Fristoe Staying Ready To Take Mound For Tilghman
By Chelsea Ladd
MCCRACKEN COUNTY - Cleats were laced, foul-lines were perfectly drawn, and the dust had been gently brushed off of the pitcher’s plate. High school baseball was within reach. Baseball players, fans, and coaches were counting down the days, it was almost here and then it wasn’t.

For seniors like Paducah Tilghman’s Jackson Fristoe, this would have been the last season stepping out on the diamond to represent his high school colors. With the rapid increase of COVID-19 in the United States, high school sports, including baseball were suspended until further notice. 

Region 1 Sports had the opportunity to speak with Fristoe on his senior season, the suspension of spring sports, being the only senior for the Blue Tornado, and his love of the game. 

Chelsea Ladd: With this being your senior year and last season as a Tilghman Tornado, how are you coping with so many uncertainties due to COVID-19 suspending spring sports?

Jackson Fristoe: It has been hard for sure. When we started hearing the season may be postponed, it just seemed like rumors. But then, four days before our first game, we got the news that it would be pushed back to April 12th. That’s 15 games that we will not play for sure. I knew it was important to be positive for my team so I put together a workout for us to do each day and we would meet and work hard to keep moving forward. I have a routine I follow every day and it’s important to stick to it. I have to work hard on my own with the resources I have and encourage my teammates to do the same. I keep in contact with them every day and just do what I can to motivate them to personally work as hard as possible. We want to be ready for the first day we can play again even though we don’t know when that will be.

CL: You’ve committed to Mississippi State, what are you doing to prepare for college baseball while being unable to play at the high school level currently?

JF: It’s all about a routine for me. I have daily workouts and a throwing program that I stick to because I know I will be my best if my arm is healthy and I stay flexible and strong. I make sure to eat like I should to keep weight on and focus on getting better every day. Even though I cannot throw in games, it is really what happens between games that will prepare me for when high school starts back up and when it’s time to go to Mississippi State. 

CL: As the only senior on the team, do you have any advice for your younger teammates that you would like to pass along to them?

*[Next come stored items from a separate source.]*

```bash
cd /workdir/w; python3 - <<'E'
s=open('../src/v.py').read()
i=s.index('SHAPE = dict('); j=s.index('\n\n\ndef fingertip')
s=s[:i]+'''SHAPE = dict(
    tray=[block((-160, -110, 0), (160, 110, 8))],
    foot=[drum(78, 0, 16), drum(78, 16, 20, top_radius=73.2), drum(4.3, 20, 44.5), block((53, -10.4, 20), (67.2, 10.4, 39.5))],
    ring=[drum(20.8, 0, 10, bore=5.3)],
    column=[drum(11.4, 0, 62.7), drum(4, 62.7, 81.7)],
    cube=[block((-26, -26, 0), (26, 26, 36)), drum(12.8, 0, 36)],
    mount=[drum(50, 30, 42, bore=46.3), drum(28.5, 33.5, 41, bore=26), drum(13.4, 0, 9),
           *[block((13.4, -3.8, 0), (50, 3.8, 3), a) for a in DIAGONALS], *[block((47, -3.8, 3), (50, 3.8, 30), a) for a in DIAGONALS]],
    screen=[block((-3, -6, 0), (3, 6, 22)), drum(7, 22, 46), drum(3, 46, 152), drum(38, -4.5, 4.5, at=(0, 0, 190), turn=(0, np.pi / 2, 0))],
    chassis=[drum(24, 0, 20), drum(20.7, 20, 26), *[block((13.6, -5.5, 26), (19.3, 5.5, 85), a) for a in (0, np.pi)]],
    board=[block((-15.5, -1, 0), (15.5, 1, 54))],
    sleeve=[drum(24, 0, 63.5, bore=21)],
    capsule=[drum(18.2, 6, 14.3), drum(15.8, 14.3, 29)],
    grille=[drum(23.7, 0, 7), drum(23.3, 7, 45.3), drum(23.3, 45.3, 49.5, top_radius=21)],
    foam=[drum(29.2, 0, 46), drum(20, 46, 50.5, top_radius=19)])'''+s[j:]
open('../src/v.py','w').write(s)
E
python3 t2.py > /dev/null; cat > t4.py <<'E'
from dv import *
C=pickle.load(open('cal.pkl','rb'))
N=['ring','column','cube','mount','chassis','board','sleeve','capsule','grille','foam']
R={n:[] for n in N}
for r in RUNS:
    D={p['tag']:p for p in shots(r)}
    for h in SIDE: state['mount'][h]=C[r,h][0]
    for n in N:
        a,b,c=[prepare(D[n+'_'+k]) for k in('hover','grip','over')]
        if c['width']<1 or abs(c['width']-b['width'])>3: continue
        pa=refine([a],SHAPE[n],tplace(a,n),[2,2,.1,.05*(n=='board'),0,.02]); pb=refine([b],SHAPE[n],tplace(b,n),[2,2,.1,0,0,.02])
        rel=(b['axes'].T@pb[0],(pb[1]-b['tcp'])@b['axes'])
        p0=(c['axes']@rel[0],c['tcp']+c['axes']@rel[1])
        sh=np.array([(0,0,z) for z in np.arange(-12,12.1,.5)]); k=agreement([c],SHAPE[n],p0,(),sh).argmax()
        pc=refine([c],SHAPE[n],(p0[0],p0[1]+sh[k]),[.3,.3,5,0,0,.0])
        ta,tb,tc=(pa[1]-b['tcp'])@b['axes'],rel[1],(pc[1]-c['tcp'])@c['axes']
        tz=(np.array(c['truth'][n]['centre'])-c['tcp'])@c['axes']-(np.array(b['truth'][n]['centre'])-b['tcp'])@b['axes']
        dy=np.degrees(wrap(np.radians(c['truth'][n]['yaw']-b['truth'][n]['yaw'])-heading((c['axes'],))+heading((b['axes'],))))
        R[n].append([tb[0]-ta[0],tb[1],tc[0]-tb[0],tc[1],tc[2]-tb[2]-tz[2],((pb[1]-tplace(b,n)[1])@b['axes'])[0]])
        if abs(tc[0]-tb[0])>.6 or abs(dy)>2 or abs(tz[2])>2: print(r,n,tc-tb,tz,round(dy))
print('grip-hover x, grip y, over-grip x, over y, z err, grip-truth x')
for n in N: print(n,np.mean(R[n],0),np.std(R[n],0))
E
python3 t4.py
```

JF: I have learned a lot over the years of playing baseball for Tilghman. I stated playing in 5th grade for the middle school team and in 7th grade for high school varsity. I know how important it is to have leaders on the team that treat everyone like they matter, and I try my best to spend time with each player and teach them things I have learned along the way. I really emphasize developing a routine and how important it is to keep working every day to get better. I want them to realize that it takes years of consistent practicing to get where they want to be, but they can do it with hard work. I also help if they want advice on pitching and try to pass on some of the things I have learned over the years. 

CL: How long have you played baseball and what made you fall in love with the game?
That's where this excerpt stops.